Through interviews and paying attention to personal requests regarding care is what Martin believes to be important for future medical professionals to better care for transgender patients. As well as, making it known that the patient is in an accepting environment.
“If [it] is an important thing to them being addressed by certain pronouns that are different from what is assumed, that is welcomed here,” she said. “We accept them and we prioritize that here at Vanderbilt and that the care that we want to give is like making you feel included and feel very present in your care and that it's not looked over or assumed.”
Vanderbilt established the Clinic for Transgender Health last year in August. The clinic provides services such as hormone therapy, consultations for transitioning surgeries, and coordination with other medical specialists for primary care and behavioral health services.
Moving Forward
While the struggle to minimize friction between medical professionals and transgender patients is still a work in progress, there are steps that can be made to break down some of those barriers.

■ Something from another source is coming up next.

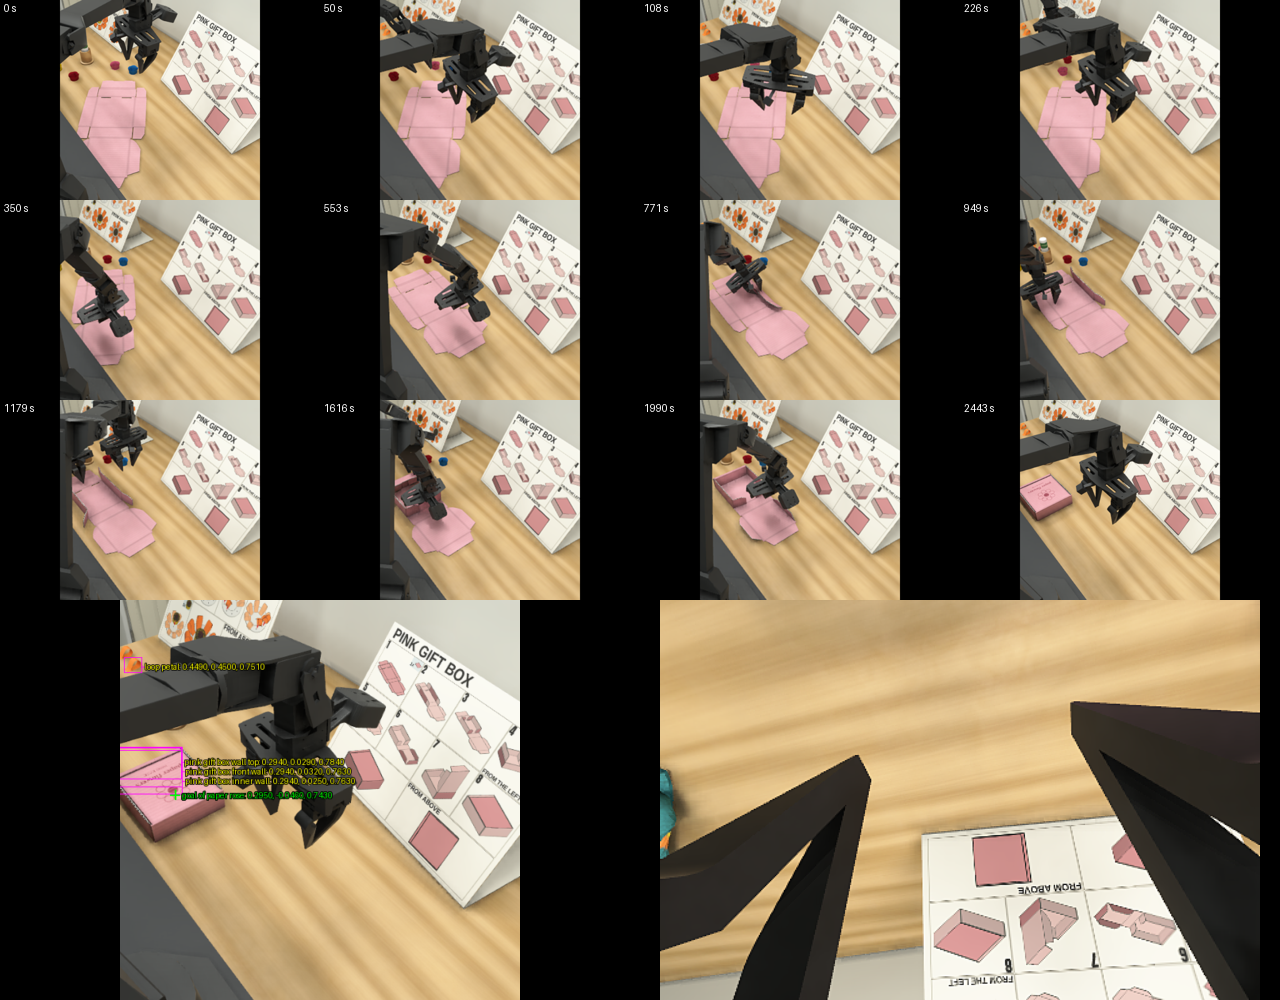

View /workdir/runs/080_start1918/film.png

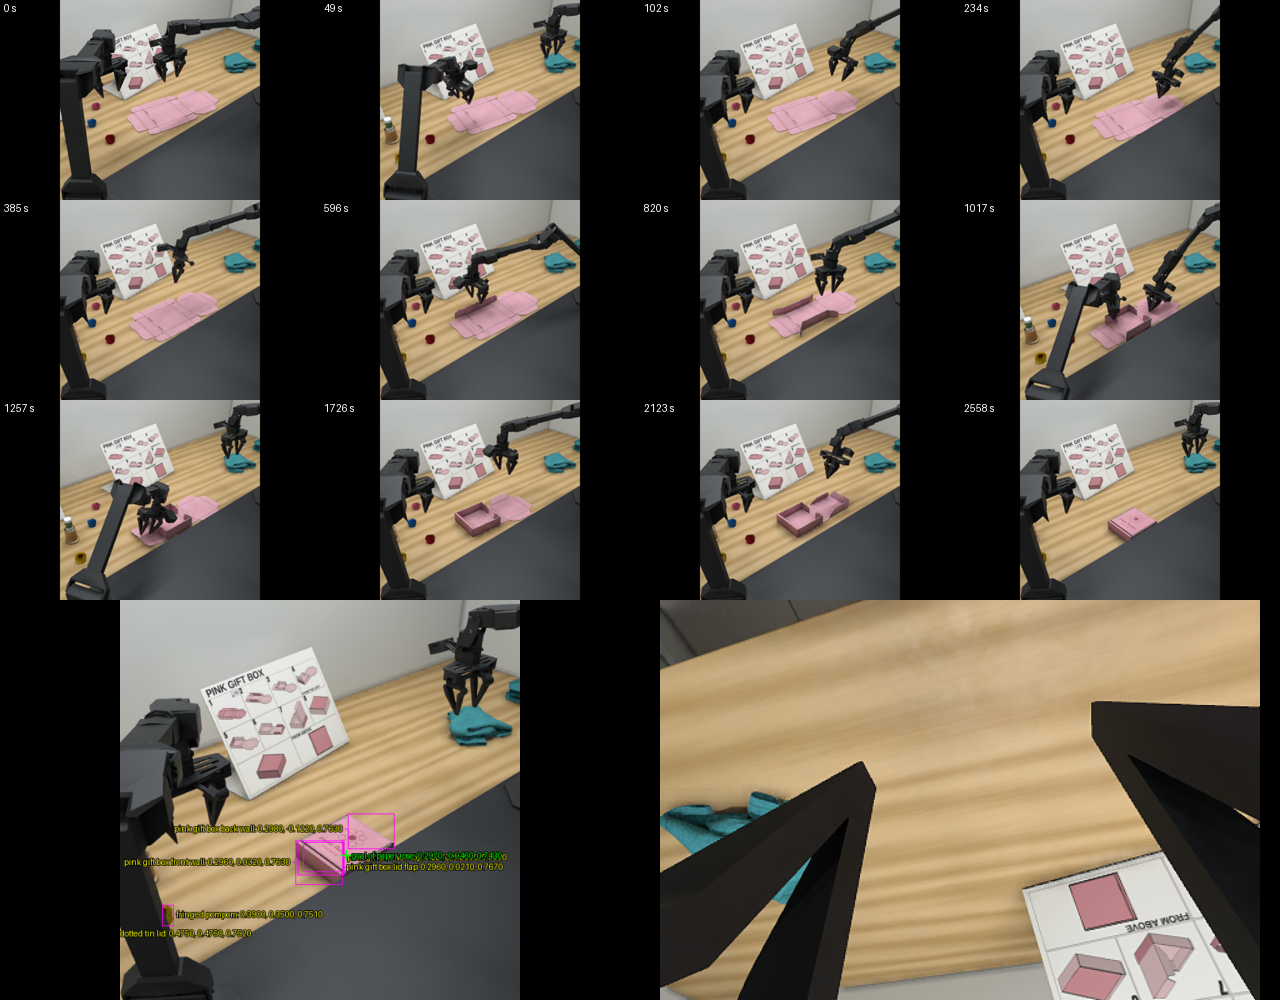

According to research released by the Department of Health and Human Services in 2016, lack of providers with expertise in transgender medicine was the largest component inhibiting transgender patients from accessing care.
The study was not able to identify any reliable prior attempts to determine specific workforce needs in providing care for transgender patients or to determine the current status of care.
The report suggests that more intensive research needs to be done to review the ability of the country’s health care system to provide transgender patients with proper care. It also calls for a careful assessment of the causes behind industry’s shortcomings.
“There is a specific need to determine if providers receive adequate care training in transgender medicine and if not, to determine the gap,” the report stated.